New rules for higher-cost loans to take effect Thursday...

By
Real Estate Broker/Owner with SmartRealty Solutions

New rules targeted primarily at mortgage lenders making higher-cost loans take effect Thursday, more than a year after they were finalized by the Federal Reserve. On Oct. 1, new rules adopted by the Federal Reserve will go into effect, requiring greater diligence on the part of mortgage lenders and brokers who make so-called high cost loans for borrowers with weak credit. The interest rates on these loans are at least 1.5 percentage points higher than the average prime mortgage rate.
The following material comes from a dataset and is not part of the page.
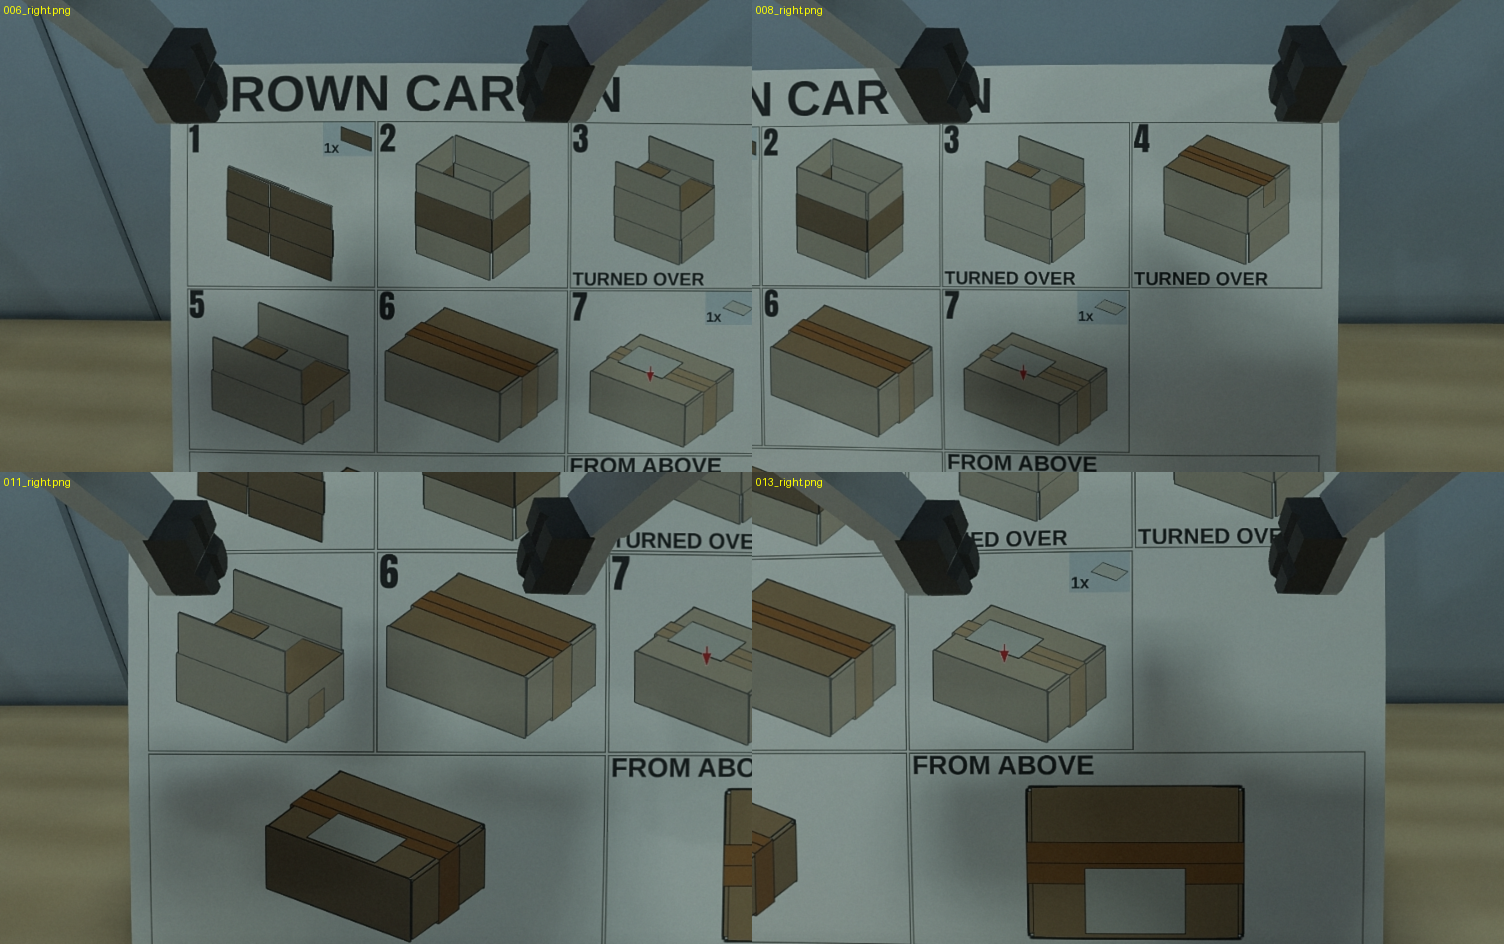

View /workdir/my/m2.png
The regulations - finalized in July 2008 but only now being put into effect - bar lenders from making a high-cost mortgage without verifying that a borrower could repay the loan in the conventional way, and not simply through a foreclosure sale. During the home lending boom from 2003 to 2006, subprime lenders would often offer loans without requiring borrowers to prove that they could make the monthly payments. With stated-income loans - or as some called them, "liar loans" - borrowers could easily fabricate annual income figures and even buy a home without a down payment.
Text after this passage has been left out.